Today, August 11, is our anniversary. We woke up at about 8:00 and loaded up our stuff and took off for our new destination, Timberlake RV Park near Mears, Michigan. We started on the one lane rural roads in Indiana and sort of got onto wider and flatter roads as we proceeded northwest through southern Michigan. MI-131 was a pretty good road with only a few cleverly hidden potholes, some of which we missed. 131 becomes a four lane freeway north of Schoolcraft and the traffic was moving along at about 65 or 70 miles per hour with us hanging out in the right lane.
Right after we passed the exit for Wayland, a small coupe pulled up next to us and the driver started making strange gesticulations and hollering at us. The frantic waving was impressive but we could not hear a word the poor guy was screaming. We eased off on the throttle and pulled to the side of the freeway with the guy stopping about 100 feet in front of us. We rolled down the windows as he approached and that is when he told us that our spare had broken free of the carrier on the back bumper of the trailer.
Apparently, the spare tire mount system had some flaws that extended use has brought to the forefront. When the tire broke off right in front of the guy following us, it dropped to the ground but, since we were motoring along at about 65 mph, the resulting motions followed a random, erratic pattern with the tire bouncing around for a while before allegedly coming to rest alongside the highway. He sped up, flagged us down and told us about the location of the tire.
We continued to the next exit, reversed direction until south of the Wayland ramp and turned around again to cover the area where the tire should have been. We did find the cheesy tire cover that was protecting the tire but no wheel and no spare tire was visible along the section where it had purportedly come to rest.

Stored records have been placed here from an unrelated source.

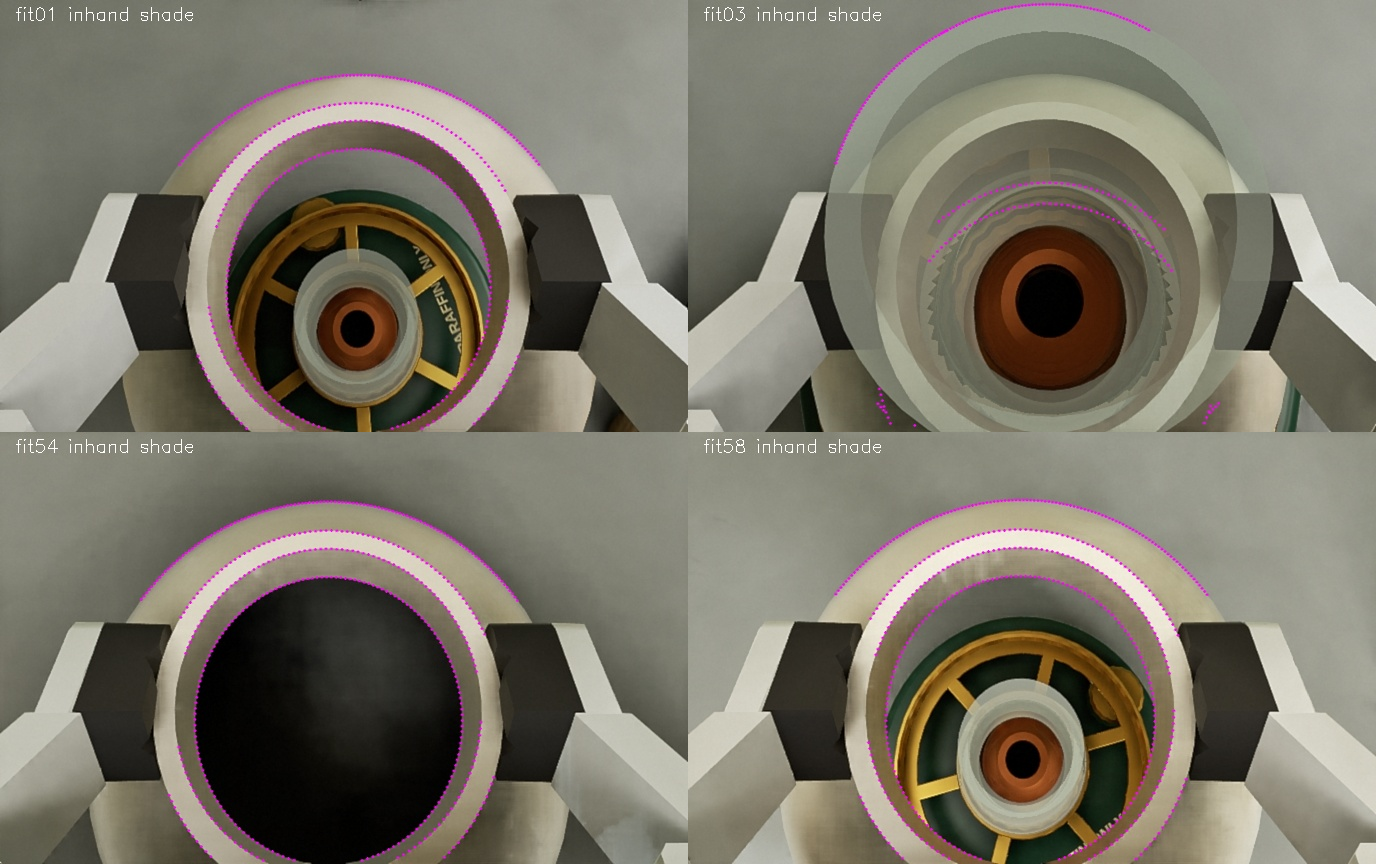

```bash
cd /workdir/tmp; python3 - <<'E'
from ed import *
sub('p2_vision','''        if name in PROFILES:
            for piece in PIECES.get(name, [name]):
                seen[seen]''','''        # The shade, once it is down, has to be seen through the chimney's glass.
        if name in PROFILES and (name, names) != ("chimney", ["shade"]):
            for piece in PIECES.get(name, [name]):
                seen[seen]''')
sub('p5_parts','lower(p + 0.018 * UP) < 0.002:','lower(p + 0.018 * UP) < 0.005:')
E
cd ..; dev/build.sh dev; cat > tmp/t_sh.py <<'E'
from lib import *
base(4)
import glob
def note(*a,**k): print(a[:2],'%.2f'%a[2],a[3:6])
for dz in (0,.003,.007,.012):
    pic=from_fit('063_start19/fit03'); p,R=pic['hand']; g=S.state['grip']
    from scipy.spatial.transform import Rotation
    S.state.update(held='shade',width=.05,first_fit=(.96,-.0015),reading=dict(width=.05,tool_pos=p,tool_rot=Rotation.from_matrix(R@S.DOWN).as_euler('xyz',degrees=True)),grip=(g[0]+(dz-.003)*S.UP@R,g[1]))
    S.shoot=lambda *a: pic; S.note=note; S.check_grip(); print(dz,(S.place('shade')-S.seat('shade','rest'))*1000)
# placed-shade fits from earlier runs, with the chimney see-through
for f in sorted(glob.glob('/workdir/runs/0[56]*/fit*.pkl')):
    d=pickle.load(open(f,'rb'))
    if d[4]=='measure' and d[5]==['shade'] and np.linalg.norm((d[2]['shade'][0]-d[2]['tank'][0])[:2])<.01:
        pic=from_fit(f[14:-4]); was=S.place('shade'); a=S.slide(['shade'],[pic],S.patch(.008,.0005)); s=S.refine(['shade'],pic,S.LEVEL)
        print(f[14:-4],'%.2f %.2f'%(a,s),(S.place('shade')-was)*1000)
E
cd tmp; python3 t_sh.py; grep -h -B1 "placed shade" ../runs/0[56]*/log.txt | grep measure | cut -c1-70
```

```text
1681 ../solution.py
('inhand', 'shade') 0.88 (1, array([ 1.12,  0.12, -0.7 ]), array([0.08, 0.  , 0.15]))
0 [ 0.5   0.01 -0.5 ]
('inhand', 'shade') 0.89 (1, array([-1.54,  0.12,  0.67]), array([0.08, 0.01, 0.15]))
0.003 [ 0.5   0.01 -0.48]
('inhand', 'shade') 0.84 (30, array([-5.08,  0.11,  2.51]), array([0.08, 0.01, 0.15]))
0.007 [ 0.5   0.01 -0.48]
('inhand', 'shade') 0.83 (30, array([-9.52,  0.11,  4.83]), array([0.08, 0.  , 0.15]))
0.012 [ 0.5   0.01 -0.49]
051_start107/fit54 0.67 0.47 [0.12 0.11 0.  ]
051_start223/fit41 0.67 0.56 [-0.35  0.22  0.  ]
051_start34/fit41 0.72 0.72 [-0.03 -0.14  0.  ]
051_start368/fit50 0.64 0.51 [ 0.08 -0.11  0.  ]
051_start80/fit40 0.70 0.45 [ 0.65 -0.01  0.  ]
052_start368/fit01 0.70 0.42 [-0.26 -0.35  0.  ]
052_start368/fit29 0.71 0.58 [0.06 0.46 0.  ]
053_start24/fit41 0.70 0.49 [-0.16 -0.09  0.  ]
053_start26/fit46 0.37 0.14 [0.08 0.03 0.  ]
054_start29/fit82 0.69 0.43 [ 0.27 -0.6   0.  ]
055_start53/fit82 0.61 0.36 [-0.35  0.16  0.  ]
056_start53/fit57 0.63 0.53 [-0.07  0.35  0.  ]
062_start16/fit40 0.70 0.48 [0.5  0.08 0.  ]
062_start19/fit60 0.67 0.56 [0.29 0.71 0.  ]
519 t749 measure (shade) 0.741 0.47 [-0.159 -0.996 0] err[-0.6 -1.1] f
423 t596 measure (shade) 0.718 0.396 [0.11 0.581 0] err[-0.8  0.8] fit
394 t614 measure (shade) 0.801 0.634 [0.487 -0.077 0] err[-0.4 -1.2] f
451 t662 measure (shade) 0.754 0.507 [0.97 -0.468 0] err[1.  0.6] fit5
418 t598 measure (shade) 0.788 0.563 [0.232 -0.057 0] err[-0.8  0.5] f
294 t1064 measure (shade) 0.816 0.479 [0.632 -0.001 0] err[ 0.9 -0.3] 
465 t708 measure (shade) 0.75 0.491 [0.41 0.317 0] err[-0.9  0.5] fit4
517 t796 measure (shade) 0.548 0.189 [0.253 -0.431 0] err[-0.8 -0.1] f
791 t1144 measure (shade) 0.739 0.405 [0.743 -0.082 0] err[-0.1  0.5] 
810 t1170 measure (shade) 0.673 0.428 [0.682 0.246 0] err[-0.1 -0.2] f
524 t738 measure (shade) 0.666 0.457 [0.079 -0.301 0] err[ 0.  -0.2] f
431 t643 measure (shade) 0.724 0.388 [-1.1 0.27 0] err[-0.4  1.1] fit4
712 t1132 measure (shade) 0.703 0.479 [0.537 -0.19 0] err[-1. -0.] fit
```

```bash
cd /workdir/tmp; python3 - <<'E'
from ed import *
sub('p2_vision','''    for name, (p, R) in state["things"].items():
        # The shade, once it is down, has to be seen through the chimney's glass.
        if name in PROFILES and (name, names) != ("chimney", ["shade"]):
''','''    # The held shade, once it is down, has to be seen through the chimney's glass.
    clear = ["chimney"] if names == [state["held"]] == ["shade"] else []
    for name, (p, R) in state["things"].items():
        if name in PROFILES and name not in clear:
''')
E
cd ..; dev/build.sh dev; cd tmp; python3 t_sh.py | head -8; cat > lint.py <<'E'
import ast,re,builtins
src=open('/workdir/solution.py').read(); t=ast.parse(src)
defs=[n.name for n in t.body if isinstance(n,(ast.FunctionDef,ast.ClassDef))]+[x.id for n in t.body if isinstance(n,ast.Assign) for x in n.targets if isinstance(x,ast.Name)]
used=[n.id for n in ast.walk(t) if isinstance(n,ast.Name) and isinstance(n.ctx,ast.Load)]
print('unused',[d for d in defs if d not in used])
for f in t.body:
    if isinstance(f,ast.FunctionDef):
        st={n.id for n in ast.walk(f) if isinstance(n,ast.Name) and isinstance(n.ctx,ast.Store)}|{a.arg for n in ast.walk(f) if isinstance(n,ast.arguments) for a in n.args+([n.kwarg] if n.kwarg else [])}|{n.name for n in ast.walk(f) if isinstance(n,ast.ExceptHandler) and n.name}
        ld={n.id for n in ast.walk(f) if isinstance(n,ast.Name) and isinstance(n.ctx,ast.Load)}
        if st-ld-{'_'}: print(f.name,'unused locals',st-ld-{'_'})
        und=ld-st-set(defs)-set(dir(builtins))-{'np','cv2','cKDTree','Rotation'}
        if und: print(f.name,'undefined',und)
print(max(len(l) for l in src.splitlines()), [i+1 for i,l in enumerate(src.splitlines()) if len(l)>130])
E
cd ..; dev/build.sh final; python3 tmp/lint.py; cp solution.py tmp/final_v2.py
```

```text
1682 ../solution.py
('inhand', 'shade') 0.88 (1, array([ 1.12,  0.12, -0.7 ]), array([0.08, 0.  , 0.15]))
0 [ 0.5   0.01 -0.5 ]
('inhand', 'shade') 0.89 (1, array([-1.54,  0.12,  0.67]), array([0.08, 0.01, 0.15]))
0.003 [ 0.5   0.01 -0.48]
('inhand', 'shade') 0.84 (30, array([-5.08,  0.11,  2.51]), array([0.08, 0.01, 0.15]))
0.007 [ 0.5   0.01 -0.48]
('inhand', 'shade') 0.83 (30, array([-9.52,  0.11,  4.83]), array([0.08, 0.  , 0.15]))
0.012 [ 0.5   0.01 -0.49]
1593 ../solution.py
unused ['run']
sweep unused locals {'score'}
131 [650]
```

Perhaps the guy did not see all the tire’s antics and it bounced into some farmer’s cornfield. If that’s the case, them he will find it when he mows the corn. Maybe the tire went into a brush-choked ditch where we couldn’t see it. Maybe some resourceful but not particularly honest jerk picked the wheel and tire up before we could reclaim it. In any event, it is about $3-500 for the stuff to replace it.
We abandoned our spare tire repatriation efforts after a bit but we did find a nifty new black cowboy hat, Size 7 1/2, lurking in the deep weeds along the road and we claimed it although we are not sure why. Maybe it will look good on the Barbarian Invader. We continued up 131 to Grand Rapids where we pulled off long enough to withdraw some cash from a B of A ATM. We now feel having some cash clears up any misunderstandings when B of A’s genius fraud protection fiends curtail use of the card until we call to discuss why we might have bought diesel twice in a day when driving long distances.
At Grand Rapids we veered off on I-96 going northwest and it turned into 31 which we followed into Mears, MI. Some 10 miles later on some everything but level two lane blacktops we pulled into Timberline RV. Losing the spare tire, the wheel it was mounted on and the important parts of the former spare tire mount was a pisser but nobody got hit with it when it took it’s little excursion and we did find a nifty hat. I guess since nobody was killed by the spare going bonkers at 65, I should look at this as a good anniversary.